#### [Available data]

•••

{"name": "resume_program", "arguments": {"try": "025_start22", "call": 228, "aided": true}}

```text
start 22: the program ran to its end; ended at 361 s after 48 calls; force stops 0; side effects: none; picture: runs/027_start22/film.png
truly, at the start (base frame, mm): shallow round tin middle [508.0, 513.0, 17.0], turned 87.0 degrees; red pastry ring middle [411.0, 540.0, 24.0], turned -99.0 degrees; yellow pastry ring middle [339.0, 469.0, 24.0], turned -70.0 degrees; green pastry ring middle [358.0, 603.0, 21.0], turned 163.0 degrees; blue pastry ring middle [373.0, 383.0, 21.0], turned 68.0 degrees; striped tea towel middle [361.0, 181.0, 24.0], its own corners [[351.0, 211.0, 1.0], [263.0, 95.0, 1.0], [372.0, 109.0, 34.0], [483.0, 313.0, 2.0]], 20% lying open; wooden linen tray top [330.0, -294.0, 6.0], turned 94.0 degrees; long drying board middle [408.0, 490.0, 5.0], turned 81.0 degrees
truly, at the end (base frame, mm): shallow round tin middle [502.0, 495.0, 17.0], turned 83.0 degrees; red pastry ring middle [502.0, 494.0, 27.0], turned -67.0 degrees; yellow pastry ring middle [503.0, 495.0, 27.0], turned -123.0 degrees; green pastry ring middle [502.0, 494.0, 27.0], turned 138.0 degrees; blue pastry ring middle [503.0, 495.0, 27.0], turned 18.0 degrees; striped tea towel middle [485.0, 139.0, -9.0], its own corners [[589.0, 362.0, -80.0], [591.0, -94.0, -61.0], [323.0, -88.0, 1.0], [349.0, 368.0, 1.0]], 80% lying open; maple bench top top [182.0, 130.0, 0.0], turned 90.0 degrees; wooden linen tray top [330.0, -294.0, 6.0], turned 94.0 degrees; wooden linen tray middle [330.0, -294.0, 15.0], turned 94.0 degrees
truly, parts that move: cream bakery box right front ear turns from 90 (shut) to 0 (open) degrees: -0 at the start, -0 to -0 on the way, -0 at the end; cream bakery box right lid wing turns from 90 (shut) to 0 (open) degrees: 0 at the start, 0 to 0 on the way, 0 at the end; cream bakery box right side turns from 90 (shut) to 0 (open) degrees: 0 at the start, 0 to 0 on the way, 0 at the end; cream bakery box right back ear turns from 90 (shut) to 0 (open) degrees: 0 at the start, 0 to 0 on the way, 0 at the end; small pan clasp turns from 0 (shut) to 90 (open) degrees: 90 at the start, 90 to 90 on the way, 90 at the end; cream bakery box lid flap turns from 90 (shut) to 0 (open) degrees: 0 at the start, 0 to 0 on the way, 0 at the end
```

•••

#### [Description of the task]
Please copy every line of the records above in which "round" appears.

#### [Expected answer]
truly, at the start (base frame, mm): shallow round tin middle [508.0, 513.0, 17.0], turned 87.0 degrees; red pastry ring middle [411.0, 540.0, 24.0], turned -99.0 degrees; yellow pastry ring middle [339.0, 469.0, 24.0], turned -70.0 degrees; green pastry ring middle [358.0, 603.0, 21.0], turned 163.0 degrees; blue pastry ring middle [373.0, 383.0, 21.0], turned 68.0 degrees; striped tea towel middle [361.0, 181.0, 24.0], its own corners [[351.0, 211.0, 1.0], [263.0, 95.0, 1.0], [372.0, 109.0, 34.0], [483.0, 313.0, 2.0]], 20% lying open; wooden linen tray top [330.0, -294.0, 6.0], turned 94.0 degrees; long drying board middle [408.0, 490.0, 5.0], turned 81.0 degrees
truly, at the end (base frame, mm): shallow round tin middle [502.0, 495.0, 17.0], turned 83.0 degrees; red pastry ring middle [502.0, 494.0, 27.0], turned -67.0 degrees; yellow pastry ring middle [503.0, 495.0, 27.0], turned -123.0 degrees; green pastry ring middle [502.0, 494.0, 27.0], turned 138.0 degrees; blue pastry ring middle [503.0, 495.0, 27.0], turned 18.0 degrees; striped tea towel middle [485.0, 139.0, -9.0], its own corners [[589.0, 362.0, -80.0], [591.0, -94.0, -61.0], [323.0, -88.0, 1.0], [349.0, 368.0, 1.0]], 80% lying open; maple bench top top [182.0, 130.0, 0.0], turned 90.0 degrees; wooden linen tray top [330.0, -294.0, 6.0], turned 94.0 degrees; wooden linen tray middle [330.0, -294.0, 15.0], turned 94.0 degrees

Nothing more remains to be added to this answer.